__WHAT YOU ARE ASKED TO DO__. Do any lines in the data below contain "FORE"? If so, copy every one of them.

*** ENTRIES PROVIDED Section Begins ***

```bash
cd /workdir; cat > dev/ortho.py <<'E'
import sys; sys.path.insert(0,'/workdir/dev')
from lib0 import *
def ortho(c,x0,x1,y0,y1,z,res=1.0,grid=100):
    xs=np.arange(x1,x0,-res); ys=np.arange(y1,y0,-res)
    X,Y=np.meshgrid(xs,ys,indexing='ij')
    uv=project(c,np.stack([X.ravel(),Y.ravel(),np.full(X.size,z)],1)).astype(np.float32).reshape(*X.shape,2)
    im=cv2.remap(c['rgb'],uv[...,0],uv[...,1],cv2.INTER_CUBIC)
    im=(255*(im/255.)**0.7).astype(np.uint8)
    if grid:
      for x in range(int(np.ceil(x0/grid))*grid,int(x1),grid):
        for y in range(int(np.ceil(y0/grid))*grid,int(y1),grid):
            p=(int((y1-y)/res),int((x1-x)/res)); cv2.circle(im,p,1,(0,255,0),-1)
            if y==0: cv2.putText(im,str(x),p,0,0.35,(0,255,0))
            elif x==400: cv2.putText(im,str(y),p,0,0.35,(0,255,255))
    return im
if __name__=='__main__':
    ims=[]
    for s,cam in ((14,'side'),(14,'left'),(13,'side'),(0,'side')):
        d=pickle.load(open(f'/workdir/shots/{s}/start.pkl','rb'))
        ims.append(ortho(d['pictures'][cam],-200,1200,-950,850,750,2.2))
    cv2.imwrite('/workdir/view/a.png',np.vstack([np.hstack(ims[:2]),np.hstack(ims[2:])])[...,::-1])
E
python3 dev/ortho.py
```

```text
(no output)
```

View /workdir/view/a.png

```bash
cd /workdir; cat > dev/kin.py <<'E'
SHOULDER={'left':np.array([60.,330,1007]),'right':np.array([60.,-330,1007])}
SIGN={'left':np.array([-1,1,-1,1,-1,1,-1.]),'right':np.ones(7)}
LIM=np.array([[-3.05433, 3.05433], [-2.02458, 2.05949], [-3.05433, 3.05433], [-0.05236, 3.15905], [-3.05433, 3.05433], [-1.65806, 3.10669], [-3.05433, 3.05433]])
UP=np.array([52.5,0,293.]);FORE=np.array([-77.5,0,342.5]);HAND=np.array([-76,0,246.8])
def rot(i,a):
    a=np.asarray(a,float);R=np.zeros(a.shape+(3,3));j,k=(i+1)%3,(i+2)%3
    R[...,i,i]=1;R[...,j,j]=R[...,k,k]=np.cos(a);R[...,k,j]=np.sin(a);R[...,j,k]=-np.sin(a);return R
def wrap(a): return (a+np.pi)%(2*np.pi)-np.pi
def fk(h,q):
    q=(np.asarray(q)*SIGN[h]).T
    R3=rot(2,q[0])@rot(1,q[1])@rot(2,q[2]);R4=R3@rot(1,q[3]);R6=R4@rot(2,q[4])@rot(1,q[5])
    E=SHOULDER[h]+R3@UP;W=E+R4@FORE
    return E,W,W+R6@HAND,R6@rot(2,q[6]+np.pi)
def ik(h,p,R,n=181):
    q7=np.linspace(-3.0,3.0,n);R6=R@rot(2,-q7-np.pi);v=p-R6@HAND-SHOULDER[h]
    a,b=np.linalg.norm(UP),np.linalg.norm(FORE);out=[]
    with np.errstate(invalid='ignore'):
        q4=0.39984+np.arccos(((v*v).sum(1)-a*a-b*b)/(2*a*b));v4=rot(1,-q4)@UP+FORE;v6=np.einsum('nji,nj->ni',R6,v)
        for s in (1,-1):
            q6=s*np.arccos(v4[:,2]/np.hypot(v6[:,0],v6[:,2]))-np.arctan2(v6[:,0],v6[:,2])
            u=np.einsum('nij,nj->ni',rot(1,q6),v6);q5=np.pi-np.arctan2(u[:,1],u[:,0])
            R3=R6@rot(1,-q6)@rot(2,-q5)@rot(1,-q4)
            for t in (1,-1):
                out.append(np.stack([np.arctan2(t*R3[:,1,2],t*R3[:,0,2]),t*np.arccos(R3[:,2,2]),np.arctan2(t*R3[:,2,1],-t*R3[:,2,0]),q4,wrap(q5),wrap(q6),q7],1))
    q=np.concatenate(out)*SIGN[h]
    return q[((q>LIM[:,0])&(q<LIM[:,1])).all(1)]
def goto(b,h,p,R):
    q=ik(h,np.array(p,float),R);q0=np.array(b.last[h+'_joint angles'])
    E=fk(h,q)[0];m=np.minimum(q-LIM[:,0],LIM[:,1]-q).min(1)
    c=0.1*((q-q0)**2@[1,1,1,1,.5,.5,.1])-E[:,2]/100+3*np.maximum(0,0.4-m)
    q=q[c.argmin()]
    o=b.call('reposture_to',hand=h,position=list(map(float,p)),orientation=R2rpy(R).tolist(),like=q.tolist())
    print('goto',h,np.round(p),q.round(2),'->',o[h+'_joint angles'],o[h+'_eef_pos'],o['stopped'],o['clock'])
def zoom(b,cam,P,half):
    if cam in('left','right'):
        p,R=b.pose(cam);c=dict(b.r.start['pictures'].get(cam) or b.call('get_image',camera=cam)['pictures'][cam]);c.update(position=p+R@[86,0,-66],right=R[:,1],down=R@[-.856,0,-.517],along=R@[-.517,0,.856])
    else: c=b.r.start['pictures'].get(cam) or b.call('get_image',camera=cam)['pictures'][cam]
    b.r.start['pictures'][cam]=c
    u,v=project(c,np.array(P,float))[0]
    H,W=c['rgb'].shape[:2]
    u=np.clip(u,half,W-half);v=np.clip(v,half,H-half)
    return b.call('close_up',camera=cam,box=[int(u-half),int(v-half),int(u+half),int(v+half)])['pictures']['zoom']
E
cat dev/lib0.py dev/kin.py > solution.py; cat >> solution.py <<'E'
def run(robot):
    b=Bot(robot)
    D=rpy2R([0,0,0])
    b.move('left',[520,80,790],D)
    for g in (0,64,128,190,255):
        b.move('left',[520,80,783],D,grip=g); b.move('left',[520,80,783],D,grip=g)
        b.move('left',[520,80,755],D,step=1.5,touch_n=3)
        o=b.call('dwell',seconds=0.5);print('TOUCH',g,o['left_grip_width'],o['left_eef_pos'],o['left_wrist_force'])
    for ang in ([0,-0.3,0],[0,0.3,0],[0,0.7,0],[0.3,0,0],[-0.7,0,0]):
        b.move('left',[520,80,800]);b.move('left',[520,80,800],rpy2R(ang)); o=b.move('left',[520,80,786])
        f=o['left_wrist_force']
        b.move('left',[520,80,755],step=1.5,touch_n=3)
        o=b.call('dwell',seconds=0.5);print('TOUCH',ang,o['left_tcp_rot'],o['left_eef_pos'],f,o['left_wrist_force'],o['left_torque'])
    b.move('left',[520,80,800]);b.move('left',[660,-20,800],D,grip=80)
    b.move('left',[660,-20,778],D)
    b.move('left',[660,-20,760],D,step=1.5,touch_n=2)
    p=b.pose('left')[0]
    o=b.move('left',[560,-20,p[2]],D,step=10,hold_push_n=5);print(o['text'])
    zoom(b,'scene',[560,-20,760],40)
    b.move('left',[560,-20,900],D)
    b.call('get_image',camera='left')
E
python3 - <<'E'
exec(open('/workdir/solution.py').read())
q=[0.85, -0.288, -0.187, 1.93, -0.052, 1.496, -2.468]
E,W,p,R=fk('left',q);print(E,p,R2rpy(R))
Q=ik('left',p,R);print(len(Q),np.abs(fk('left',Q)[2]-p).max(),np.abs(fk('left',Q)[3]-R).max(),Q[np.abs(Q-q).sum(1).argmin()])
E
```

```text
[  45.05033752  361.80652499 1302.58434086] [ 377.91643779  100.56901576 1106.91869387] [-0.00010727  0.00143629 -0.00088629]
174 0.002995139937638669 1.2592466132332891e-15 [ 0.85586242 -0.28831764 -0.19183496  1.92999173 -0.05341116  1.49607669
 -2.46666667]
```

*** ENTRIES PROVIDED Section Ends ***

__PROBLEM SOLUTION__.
UP=np.array([52.5,0,293.]);FORE=np.array([-77.5,0,342.5]);HAND=np.array([-76,0,246.8])
    E=SHOULDER[h]+R3@UP;W=E+R4@FORE
    a,b=np.linalg.norm(UP),np.linalg.norm(FORE);out=[]
        q4=0.39984+np.arccos(((v*v).sum(1)-a*a-b*b)/(2*a*b));v4=rot(1,-q4)@UP+FORE;v6=np.einsum('nji,nj->ni',R6,v)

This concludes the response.